Von Alexandra Föderl-Schmid, Tel Aviv

Nach und nach tauchten in den vergangenen Tagen Dokumente in den sozialen Medien auf, die belegten: Die Mitglieder der palästinensischen Autonomiebehörde haben 2017 hohe Gehaltserhöhungen und Zulagen genehmigt bekommen. Das war bisher geheim gehalten worden. Von 3000 auf 5000 Dollar stiegen die monatlichen Gehälter der Minister an, das Salär des Premierministers kletterte auf 6000 Dollar.

Zusätzlich gab es für Minister, die außerhalb von Ramallah leben, dem Sitz der Autonomiebehörde, noch 10 000 Dollar pro Jahr als Wohnungszuschuss. Aber auch wer in Ramallah bereits einen Wohnsitz hatte, kam in den Genuss der Zulage, zeigen Dokumente. Durch die Umwandlung der Beträge von Dollar in Schekel profitierten die Kabinettsmitglieder noch einmal durch den für sie günstigeren Wechselkurs - ein Plus von 17 Prozent.

Im Westjordanland lösten diese Enthüllungen breite Empörung bei der Bevölkerung aus. Denn eigentlich gilt ein 2004 beschlossenes Gesetz, wonach die Ministergehälter eingefroren bleiben. Außerdem wurde bekannt, dass die Anhebungen der Gehälter noch dazu rückwirkend ab 2014in Krafat traten, als die von Rami Hamdallah geführte Regierung ins Amt kam. Damit erhielten die Minister einmalig einen hohen Nachschlag von mehreren Tausend Dollar ausbezahlt.

Der frühere Ministerpräsident Hamdallah, der bis Januar die Regierungsgeschäfte geführt hat, verteidigte die Anhebung in einer dürren Erklärung: "Die Minister erbaten die Anhebung 2017 von Präsident Abbas, der sie genehmigt und dabei die gestiegenen Lebenserhaltungskosten berücksichtigt hat." Von Präsident Mahmud Abbas gab es mit Mittwochnachmittag keine Stellungnahme.

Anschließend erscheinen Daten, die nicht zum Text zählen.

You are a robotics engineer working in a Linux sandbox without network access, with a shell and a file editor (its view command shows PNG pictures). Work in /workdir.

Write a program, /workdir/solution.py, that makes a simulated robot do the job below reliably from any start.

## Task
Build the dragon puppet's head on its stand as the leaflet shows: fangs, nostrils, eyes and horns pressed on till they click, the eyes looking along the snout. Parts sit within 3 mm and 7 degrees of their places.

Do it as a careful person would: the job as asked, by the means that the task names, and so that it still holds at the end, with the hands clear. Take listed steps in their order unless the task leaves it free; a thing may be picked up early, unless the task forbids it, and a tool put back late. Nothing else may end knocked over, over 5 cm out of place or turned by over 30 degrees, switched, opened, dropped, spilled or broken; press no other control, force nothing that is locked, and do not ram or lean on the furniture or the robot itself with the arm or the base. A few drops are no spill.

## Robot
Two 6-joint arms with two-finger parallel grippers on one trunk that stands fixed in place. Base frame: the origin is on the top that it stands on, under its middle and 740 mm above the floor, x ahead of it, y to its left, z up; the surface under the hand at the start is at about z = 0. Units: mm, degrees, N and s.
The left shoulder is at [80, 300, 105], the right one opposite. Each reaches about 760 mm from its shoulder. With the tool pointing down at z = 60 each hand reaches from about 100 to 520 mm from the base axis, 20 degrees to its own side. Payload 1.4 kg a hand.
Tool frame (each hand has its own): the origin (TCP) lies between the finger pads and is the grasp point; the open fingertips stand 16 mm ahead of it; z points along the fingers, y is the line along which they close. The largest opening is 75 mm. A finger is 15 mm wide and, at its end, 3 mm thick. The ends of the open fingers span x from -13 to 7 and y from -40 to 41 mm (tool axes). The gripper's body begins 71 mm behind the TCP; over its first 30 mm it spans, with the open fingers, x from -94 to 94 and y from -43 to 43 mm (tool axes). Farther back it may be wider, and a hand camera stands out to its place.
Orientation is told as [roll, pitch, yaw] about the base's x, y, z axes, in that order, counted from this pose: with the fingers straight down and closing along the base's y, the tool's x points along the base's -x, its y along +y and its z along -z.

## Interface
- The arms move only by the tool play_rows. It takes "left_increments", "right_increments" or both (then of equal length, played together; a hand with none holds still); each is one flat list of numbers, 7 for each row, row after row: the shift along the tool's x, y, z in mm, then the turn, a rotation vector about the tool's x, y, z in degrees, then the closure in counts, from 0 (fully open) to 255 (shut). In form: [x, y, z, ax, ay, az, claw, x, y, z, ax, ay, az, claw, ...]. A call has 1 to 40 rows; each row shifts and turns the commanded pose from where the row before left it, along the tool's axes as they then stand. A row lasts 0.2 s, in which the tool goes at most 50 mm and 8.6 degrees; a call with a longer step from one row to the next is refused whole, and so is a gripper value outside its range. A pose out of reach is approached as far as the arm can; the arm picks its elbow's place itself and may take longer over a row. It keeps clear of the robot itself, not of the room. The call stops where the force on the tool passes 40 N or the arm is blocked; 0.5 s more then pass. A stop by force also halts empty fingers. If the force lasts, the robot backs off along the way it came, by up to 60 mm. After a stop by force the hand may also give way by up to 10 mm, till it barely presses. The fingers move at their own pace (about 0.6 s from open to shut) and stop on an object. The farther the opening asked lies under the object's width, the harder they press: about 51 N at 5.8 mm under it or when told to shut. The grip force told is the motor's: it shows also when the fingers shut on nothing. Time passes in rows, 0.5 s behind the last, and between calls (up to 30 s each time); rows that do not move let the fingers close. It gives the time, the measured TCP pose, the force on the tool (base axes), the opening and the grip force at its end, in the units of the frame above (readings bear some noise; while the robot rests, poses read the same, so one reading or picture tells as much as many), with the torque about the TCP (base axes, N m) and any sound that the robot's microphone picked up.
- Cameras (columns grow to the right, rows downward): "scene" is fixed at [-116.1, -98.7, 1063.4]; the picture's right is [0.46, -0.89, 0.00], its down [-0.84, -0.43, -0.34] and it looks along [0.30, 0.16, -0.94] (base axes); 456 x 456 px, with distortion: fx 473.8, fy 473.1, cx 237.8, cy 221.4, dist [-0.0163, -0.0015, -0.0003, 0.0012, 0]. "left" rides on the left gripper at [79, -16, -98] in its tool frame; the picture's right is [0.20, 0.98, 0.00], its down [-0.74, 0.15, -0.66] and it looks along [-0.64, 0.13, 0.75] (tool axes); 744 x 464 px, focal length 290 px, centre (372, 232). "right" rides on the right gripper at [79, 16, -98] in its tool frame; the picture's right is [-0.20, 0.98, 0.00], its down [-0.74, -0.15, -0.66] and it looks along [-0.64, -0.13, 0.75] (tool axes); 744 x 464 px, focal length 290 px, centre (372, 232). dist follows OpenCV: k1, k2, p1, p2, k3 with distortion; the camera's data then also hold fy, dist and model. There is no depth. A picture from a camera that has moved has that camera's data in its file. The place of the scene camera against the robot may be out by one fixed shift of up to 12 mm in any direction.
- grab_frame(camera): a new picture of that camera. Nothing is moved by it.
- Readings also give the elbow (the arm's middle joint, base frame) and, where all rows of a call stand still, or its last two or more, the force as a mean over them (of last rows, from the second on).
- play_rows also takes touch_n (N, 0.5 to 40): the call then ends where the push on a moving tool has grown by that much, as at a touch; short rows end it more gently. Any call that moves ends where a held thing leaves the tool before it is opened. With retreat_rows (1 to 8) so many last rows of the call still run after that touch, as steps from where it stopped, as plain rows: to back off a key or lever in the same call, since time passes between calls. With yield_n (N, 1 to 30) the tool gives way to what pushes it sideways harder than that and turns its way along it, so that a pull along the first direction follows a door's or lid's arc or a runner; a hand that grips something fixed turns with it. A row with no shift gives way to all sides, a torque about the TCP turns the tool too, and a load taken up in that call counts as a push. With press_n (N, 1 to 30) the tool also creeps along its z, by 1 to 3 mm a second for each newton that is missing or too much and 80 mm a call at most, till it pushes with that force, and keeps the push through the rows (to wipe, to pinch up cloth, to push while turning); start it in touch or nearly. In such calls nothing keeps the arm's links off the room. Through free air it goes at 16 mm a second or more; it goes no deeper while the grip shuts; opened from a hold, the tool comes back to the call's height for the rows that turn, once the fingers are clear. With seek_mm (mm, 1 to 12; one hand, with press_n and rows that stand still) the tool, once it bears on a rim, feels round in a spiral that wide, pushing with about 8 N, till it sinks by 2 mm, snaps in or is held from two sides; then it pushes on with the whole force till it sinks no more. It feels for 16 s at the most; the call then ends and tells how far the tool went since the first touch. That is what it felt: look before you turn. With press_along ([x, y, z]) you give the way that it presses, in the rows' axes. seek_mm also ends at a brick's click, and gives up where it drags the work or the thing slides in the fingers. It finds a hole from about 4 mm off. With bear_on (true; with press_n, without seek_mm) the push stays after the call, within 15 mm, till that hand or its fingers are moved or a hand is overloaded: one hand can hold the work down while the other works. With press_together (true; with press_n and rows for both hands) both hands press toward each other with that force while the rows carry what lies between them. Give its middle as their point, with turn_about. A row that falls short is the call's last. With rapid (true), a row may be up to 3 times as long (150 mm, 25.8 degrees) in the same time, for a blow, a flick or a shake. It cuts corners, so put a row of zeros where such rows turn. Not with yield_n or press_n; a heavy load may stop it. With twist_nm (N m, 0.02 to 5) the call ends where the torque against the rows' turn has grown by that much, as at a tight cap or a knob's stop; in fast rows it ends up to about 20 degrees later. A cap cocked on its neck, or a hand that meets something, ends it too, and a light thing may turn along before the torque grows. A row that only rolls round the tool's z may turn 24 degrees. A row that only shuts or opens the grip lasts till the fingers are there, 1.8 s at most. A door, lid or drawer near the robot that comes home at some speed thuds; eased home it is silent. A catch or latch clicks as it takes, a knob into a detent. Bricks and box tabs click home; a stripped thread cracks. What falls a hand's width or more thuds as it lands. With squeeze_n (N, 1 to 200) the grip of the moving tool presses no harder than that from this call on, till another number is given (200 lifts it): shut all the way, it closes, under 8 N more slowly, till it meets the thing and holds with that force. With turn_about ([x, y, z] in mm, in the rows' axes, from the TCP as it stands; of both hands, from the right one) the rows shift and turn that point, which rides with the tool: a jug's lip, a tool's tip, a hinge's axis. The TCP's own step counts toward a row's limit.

Die Umfragewerte des ohnehin unpopulären Präsidenten werden durch diese Aktion nicht erhöht werden. In den sozialen Medien äußerten viele Palästinenser ihr Unverständnis darüber und bezichtigten das Führungspersonal der Vetternwirtschaft. Der Unmut ist auch deshalb groß, weil es im Westjordanland wirtschaftlich nicht gut läuft, die Arbeitslosenquote liegt bei 20 Prozent. Das Durchschnittseinkommen eines Verwaltungsangestellten beträgt rund 800 Euro.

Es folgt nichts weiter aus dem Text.